Aside from the sun and the earth, it’s hard to think of a more timeless subject than the moon. And the 'super blue blood moon' on Jan. 31—hailed by astronomers as significant in that it's a supermoon and a blue moon that will pass through Earth’s shadow to give some viewers a total lunar eclipse—will go down in history as one of the year's most stellar images. But how exactly does one photograph the moon?

Well, shooting a good photo can be more difficult than you think. That's because, unlike most photographs, which involve shooting an object illuminated by the sun or an overhead lamp, this one requires you to capture a subject that is itself a source of light. Yes, technically, that's sunlight reflecting off the moon, but it's very, very bright.

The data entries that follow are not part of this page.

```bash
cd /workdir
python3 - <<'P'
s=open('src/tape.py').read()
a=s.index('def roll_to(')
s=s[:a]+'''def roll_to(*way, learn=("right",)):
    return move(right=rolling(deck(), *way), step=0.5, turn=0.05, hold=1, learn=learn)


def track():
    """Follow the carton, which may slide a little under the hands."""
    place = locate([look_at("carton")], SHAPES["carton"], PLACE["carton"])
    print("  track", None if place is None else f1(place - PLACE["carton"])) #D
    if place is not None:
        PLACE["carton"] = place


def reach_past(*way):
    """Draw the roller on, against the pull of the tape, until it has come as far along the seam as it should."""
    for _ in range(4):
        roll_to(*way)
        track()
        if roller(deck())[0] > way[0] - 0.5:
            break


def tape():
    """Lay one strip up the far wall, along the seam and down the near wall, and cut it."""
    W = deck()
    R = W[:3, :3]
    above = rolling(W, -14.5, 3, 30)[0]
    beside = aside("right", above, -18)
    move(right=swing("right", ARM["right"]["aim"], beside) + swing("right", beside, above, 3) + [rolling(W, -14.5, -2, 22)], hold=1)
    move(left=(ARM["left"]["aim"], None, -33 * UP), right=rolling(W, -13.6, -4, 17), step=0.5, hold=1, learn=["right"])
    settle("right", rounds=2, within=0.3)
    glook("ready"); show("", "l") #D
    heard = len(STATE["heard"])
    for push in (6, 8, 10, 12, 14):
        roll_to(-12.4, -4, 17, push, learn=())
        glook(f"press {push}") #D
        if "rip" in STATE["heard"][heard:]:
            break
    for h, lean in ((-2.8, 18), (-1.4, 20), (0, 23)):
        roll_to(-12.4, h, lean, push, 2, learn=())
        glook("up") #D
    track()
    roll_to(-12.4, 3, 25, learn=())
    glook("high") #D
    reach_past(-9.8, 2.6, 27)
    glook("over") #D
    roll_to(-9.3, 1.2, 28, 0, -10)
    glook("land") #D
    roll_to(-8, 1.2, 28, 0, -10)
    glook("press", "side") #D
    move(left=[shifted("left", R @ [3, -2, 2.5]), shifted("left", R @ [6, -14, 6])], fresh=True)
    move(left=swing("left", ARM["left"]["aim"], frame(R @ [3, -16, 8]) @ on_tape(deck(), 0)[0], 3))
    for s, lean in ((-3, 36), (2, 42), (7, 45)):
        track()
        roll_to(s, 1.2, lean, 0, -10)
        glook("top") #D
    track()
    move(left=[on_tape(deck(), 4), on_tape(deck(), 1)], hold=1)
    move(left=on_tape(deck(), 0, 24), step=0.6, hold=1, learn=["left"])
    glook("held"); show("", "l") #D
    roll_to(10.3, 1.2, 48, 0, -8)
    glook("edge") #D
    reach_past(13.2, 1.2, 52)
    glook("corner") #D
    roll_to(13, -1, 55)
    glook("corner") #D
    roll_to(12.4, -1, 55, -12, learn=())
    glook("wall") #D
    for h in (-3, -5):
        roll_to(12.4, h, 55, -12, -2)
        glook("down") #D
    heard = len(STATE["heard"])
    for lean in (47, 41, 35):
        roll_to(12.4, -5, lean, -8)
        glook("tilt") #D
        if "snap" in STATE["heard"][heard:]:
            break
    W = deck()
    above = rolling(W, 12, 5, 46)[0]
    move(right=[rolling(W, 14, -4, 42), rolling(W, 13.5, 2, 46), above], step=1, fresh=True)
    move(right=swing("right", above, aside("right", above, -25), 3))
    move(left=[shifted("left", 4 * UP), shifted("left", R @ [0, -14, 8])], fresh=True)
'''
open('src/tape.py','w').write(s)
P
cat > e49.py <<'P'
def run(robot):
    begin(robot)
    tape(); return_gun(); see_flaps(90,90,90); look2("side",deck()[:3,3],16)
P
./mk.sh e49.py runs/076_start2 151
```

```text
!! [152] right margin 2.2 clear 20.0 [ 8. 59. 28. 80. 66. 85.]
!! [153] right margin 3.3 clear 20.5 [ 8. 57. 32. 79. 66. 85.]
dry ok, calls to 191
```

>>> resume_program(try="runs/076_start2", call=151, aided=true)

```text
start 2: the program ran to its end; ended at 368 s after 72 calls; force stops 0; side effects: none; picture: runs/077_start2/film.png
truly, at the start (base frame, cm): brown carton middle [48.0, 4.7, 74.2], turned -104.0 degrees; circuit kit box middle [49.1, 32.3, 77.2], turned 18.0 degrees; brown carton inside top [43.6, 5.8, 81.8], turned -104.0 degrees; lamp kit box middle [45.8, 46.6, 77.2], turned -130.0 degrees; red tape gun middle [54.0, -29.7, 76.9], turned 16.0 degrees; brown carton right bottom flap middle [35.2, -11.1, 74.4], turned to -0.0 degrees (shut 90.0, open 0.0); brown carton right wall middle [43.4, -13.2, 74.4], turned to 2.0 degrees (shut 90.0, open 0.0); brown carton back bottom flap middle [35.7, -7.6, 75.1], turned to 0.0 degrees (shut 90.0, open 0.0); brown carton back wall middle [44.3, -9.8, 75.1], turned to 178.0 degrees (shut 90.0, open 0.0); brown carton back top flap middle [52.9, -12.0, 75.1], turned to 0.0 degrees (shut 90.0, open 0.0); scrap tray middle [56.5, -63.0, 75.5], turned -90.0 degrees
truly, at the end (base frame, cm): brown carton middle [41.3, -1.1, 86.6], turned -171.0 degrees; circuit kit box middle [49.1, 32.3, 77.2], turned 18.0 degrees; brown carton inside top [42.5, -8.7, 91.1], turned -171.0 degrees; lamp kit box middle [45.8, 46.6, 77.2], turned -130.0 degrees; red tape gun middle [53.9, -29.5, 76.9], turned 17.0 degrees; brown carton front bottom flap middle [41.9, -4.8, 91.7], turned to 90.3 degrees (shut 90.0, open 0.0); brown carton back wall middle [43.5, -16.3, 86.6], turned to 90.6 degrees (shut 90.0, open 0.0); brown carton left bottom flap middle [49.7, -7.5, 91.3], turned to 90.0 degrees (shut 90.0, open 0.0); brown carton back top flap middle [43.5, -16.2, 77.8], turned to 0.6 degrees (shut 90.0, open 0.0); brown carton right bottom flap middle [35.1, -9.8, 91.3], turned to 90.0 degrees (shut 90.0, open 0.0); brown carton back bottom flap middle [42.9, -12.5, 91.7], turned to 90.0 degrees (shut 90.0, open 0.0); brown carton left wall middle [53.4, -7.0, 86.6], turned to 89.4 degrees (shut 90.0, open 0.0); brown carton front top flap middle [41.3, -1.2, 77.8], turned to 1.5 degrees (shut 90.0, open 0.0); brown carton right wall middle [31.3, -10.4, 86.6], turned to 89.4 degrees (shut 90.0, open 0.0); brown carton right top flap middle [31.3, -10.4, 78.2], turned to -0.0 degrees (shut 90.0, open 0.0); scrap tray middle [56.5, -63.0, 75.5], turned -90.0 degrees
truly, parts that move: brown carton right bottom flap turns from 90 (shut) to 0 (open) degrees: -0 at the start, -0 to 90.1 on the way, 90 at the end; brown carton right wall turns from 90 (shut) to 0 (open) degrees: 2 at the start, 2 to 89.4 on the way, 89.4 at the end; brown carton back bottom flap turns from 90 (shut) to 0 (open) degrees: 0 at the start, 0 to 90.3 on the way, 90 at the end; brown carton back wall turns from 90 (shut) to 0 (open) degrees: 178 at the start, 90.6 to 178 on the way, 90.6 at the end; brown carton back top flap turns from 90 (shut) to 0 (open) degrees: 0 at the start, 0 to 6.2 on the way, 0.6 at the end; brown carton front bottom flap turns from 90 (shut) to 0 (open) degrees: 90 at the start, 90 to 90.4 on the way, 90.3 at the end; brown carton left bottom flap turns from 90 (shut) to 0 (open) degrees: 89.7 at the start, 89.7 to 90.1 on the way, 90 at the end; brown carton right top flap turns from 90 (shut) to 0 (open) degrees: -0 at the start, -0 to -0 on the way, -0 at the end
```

How to photograph the moon
In this image, shot with a Canon PowerShot SX50 HS, the photographer was able to keep some of the blue in the evening sky.
Photo: Terry Sullivan

The night sky adds another tricky element—extreme contrast. And challenges like those can wreak havoc on your camera's auto metering system. But here are some tips to help you get better shots: 

1. Make a plan: If you’re hoping to shoot the moon rising over the horizon or hanging above your town, you’ll want to choose the setting carefully. Street lights and porch lights can detract from the image, so try to avoid having them in the picture.

2. Use a tripod: Regardless of the camera's shutter speed, I’ve always had better results shooting the moon with a tripod. If you don't own one, see if you can find a table or a wall to rest your camera on. And, when possible, use a self timer to snap the photo. That eliminates hand shake, which blurs the picture.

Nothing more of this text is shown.